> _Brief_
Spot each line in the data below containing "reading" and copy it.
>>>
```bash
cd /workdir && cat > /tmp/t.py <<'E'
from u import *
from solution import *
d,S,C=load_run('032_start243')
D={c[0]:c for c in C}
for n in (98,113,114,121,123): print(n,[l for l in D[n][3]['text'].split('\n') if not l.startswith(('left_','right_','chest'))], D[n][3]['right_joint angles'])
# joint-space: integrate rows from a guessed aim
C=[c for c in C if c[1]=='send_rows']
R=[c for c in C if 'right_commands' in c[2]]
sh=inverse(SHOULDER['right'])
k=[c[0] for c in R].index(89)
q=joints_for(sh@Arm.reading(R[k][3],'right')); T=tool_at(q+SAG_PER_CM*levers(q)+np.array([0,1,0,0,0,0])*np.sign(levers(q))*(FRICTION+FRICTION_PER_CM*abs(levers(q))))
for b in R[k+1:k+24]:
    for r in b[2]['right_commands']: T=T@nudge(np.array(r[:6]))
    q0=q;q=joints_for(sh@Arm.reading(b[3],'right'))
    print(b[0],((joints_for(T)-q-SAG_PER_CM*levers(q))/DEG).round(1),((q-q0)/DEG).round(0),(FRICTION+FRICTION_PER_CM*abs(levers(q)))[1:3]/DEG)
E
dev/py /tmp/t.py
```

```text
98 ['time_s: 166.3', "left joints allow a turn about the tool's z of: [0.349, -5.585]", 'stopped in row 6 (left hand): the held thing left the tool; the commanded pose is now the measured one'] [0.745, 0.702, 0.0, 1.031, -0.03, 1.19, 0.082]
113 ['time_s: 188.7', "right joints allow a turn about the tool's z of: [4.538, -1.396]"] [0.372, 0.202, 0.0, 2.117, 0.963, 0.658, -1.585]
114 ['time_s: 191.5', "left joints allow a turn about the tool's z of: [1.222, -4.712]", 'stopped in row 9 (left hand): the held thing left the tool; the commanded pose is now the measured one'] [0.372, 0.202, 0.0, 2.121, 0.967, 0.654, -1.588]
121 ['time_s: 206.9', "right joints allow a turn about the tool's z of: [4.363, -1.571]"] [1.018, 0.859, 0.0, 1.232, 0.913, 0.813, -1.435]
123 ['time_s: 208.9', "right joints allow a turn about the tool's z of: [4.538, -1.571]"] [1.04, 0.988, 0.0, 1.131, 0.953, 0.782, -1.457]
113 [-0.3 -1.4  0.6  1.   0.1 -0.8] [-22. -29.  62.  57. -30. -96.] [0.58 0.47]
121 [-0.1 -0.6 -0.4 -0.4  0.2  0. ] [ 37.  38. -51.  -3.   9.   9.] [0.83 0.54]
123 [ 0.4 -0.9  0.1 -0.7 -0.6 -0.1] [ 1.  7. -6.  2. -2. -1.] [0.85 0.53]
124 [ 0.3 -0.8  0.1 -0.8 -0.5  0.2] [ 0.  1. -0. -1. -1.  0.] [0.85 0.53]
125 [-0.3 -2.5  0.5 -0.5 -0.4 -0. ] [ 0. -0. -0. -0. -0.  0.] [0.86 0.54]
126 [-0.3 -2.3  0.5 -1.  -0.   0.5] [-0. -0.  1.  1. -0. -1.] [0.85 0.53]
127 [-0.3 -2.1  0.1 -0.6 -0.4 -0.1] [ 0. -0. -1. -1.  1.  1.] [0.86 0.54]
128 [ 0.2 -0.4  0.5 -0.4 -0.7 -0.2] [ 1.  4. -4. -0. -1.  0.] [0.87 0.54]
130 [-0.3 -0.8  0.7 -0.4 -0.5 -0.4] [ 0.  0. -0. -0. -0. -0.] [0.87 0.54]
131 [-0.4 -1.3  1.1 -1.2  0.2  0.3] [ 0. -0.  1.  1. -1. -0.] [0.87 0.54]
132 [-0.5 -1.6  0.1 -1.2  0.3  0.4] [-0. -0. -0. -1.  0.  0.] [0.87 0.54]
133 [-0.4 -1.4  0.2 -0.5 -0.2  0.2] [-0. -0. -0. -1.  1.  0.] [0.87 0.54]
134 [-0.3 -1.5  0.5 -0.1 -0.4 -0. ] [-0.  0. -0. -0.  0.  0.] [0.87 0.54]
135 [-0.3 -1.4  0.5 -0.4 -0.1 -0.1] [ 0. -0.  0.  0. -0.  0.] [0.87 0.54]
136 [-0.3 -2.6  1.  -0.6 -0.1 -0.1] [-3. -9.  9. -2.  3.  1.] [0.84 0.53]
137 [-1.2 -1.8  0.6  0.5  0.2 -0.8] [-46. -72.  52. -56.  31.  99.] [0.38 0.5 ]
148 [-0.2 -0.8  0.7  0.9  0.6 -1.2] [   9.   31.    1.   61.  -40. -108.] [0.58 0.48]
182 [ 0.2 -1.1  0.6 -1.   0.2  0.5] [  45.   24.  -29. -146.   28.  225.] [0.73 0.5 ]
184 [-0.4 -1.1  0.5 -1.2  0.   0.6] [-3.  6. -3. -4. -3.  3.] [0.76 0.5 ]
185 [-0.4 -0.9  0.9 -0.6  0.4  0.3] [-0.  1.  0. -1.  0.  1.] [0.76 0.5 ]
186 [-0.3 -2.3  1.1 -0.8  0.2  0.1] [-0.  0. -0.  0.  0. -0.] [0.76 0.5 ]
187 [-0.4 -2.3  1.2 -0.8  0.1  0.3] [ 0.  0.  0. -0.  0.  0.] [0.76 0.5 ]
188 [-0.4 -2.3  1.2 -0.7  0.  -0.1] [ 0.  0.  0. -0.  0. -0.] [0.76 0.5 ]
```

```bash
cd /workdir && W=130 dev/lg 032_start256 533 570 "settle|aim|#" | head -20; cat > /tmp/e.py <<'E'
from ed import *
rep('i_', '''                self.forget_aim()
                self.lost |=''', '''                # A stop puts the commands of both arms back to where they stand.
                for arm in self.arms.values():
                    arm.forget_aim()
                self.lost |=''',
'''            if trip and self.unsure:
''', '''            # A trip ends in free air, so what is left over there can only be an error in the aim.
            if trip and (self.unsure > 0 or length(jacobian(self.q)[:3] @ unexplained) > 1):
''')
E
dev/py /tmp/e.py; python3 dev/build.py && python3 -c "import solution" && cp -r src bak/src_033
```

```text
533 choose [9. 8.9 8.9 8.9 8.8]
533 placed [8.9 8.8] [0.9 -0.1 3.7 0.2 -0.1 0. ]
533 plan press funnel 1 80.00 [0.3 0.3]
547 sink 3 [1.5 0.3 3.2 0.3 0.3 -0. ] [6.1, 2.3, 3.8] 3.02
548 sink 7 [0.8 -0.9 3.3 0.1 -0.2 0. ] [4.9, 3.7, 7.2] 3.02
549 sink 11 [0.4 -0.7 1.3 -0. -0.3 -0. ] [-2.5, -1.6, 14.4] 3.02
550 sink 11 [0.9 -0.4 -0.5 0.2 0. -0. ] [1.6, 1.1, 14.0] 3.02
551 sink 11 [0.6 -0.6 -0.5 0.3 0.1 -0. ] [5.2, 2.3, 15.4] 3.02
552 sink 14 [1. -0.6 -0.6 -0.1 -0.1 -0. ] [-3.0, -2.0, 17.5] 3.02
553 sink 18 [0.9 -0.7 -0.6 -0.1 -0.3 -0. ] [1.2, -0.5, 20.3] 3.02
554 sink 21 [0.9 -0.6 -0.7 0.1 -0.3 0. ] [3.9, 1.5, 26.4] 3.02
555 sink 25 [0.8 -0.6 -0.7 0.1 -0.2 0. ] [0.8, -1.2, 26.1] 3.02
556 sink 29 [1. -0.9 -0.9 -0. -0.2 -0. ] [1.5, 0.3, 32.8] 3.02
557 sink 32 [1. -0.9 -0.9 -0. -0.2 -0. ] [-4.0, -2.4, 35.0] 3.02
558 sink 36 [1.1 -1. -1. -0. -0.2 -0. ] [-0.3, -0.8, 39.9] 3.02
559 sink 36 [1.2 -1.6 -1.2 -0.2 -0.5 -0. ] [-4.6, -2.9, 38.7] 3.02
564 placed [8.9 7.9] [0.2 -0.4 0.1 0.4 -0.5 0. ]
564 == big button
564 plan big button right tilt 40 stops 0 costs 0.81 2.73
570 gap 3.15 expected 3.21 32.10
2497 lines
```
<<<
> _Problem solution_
q=joints_for(sh@Arm.reading(R[k][3],'right')); T=tool_at(q+SAG_PER_CM*levers(q)+np.array([0,1,0,0,0,0])*np.sign(levers(q))*(FRICTION+FRICTION_PER_CM*abs(levers(q))))
    q0=q;q=joints_for(sh@Arm.reading(b[3],'right'))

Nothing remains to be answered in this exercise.